もう半世紀近く前の話である。
正月の浮かれた気分が終わる頃となる、1月5日は書初め大会があった。
この地域を中心に、800人近くの小中学生が、この田舎のとある小学校に集まった。
主催は、田舎町の小さな書店であった。
創業者のご主人が、書道文化の発展のために…と、書道の指導者の協力を得て、始めたものだった。
もう30年前に亡くなった母は、教育熱心であった。
と言っても、ただ単なる点取り教育ではない。
書道やそろばんなどの寺子屋教育は、きっと将来役立つ…と、遊び盛りの子供たちに、無理やり墨を磨らせ、筆を持たせていたのである。
クリスマス、大晦日、正月行事の続く冬休みは、子供たちにとって、ワクワクの連続である。

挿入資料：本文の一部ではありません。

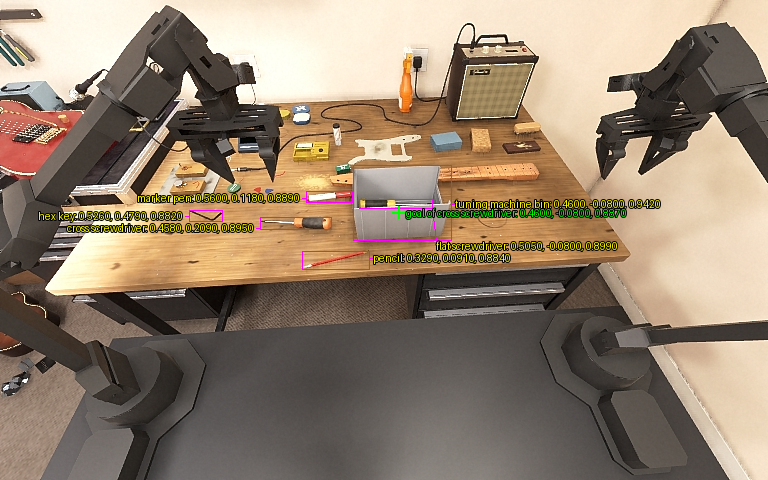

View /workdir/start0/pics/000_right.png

クリスマスプレゼントとお年玉は、その喜びの象徴だった。
そんな中、夜の1時間の書写の時間は、私たちにとって苦痛の時間であった。
自分で言うのも憚れるが、私は従順な子供であった。
この程度で、自分で納得できる作品なの…?
と母から問われると、目に涙をためながら、また十数枚の書を書いたものだった。
新聞紙を引きつめた座敷が、書写道場である。
隣では、二つ下の弟も書写していた。
が、2、3枚書き終えると、もうすぐ止めてしまう。
その分だけこちらに母の注目を得るという悪循環であった。
その練習量の少ない弟の作品が、特別賞を受賞したりする。
作品展示会場で特別賞の大きな金色の短冊を見ると、世の不条理とともに、今までの努力はいったい何だったろう…
そんな脱力感を、覚えたものだったが。
新年が幕開けした。
あなたにとって、新年の香りは…?
と訊ねられたら、一般的には何と答えるのだろうか。
私にとって、新年の香りとは、墨の香りである。
それも新聞紙から漂うインクの香りの混じった、墨の香りである。
その懐かしきも苦き思い出の書初め大会は、指導者を亡くしてから、しばらく中断されていた。
それが、数年前に復活された。
県内でも屈指の書道の指導者である、M先生の快諾のおかげである。
復活を言い出したのは、墨の香りにせっかくの冬休みを、台無しにされたと勘違いしていた他ならぬ私である。
今になって、筆を持つ毎に、あの時のおかげだ…と、感謝している。
中には墨の香りに、せっかくの冬休みが台無し…と思っている子供もいるかもしれない。
そんな子供たちも、きっといつかは日本文化の価値が解るようになる日が来る。
少しばかりの恩返しのつもりである。
明日は、復活して4回目の書道大会。
1月5日は、今も昔も新春の浮かれた気分に幕引きをする日でもあるのだ。